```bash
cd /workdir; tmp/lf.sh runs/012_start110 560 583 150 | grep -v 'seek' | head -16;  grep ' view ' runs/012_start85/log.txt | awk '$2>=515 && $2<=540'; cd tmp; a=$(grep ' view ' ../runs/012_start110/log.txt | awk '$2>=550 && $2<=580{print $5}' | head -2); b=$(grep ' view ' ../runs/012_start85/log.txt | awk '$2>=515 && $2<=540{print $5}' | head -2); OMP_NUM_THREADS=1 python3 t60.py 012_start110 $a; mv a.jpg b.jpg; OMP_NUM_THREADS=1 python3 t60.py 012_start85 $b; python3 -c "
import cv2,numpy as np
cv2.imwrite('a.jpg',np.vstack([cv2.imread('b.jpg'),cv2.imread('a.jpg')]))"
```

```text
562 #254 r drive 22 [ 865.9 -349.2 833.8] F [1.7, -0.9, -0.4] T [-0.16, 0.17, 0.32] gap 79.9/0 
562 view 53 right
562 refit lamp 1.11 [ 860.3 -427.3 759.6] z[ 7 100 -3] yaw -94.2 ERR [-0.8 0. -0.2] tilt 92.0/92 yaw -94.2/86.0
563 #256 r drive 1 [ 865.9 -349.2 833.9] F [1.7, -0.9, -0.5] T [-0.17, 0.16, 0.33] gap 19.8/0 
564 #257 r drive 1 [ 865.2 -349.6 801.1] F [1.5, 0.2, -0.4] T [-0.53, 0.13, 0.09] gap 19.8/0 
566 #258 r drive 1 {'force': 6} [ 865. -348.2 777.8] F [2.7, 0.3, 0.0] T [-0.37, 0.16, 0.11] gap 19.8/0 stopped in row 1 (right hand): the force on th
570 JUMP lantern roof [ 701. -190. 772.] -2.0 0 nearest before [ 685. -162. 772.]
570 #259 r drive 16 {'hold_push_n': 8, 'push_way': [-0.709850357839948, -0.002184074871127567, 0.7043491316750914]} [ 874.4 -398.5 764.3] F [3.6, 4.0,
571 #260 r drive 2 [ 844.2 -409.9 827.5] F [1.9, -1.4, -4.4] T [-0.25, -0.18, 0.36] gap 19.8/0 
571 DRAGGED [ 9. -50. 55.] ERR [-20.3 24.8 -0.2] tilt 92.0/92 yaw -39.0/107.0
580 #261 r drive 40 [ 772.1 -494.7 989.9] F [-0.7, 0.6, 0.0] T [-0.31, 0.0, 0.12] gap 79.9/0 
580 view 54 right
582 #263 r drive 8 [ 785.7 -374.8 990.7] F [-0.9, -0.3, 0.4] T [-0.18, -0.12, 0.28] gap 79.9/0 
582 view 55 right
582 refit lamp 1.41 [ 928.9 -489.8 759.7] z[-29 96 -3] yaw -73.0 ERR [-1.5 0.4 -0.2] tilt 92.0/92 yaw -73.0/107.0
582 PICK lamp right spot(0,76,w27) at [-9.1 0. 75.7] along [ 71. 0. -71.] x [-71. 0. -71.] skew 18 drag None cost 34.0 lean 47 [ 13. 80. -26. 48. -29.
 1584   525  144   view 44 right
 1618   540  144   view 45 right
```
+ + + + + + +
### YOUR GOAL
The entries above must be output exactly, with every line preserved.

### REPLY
```bash
cd /workdir; tmp/lf.sh runs/012_start110 560 583 150 | grep -v 'seek' | head -16;  grep ' view ' runs/012_start85/log.txt | awk '$2>=515 && $2<=540'; cd tmp; a=$(grep ' view ' ../runs/012_start110/log.txt | awk '$2>=550 && $2<=580{print $5}' | head -2); b=$(grep ' view ' ../runs/012_start85/log.txt | awk '$2>=515 && $2<=540{print $5}' | head -2); OMP_NUM_THREADS=1 python3 t60.py 012_start110 $a; mv a.jpg b.jpg; OMP_NUM_THREADS=1 python3 t60.py 012_start85 $b; python3 -c "
import cv2,numpy as np
cv2.imwrite('a.jpg',np.vstack([cv2.imread('b.jpg'),cv2.imread('a.jpg')]))"
```

```text
562 #254 r drive 22 [ 865.9 -349.2 833.8] F [1.7, -0.9, -0.4] T [-0.16, 0.17, 0.32] gap 79.9/0 
562 view 53 right
562 refit lamp 1.11 [ 860.3 -427.3 759.6] z[ 7 100 -3] yaw -94.2 ERR [-0.8 0. -0.2] tilt 92.0/92 yaw -94.2/86.0
563 #256 r drive 1 [ 865.9 -349.2 833.9] F [1.7, -0.9, -0.5] T [-0.17, 0.16, 0.33] gap 19.8/0 
564 #257 r drive 1 [ 865.2 -349.6 801.1] F [1.5, 0.2, -0.4] T [-0.53, 0.13, 0.09] gap 19.8/0 
566 #258 r drive 1 {'force': 6} [ 865. -348.2 777.8] F [2.7, 0.3, 0.0] T [-0.37, 0.16, 0.11] gap 19.8/0 stopped in row 1 (right hand): the force on th
570 JUMP lantern roof [ 701. -190. 772.] -2.0 0 nearest before [ 685. -162. 772.]
570 #259 r drive 16 {'hold_push_n': 8, 'push_way': [-0.709850357839948, -0.002184074871127567, 0.7043491316750914]} [ 874.4 -398.5 764.3] F [3.6, 4.0,
571 #260 r drive 2 [ 844.2 -409.9 827.5] F [1.9, -1.4, -4.4] T [-0.25, -0.18, 0.36] gap 19.8/0 
571 DRAGGED [ 9. -50. 55.] ERR [-20.3 24.8 -0.2] tilt 92.0/92 yaw -39.0/107.0
580 #261 r drive 40 [ 772.1 -494.7 989.9] F [-0.7, 0.6, 0.0] T [-0.31, 0.0, 0.12] gap 79.9/0 
580 view 54 right
582 #263 r drive 8 [ 785.7 -374.8 990.7] F [-0.9, -0.3, 0.4] T [-0.18, -0.12, 0.28] gap 79.9/0 
582 view 55 right
582 refit lamp 1.41 [ 928.9 -489.8 759.7] z[-29 96 -3] yaw -73.0 ERR [-1.5 0.4 -0.2] tilt 92.0/92 yaw -73.0/107.0
582 PICK lamp right spot(0,76,w27) at [-9.1 0. 75.7] along [ 71. 0. -71.] x [-71. 0. -71.] skew 18 drag None cost 34.0 lean 47 [ 13. 80. -26. 48. -29.
 1584   525  144   view 44 right
 1618   540  144   view 45 right
```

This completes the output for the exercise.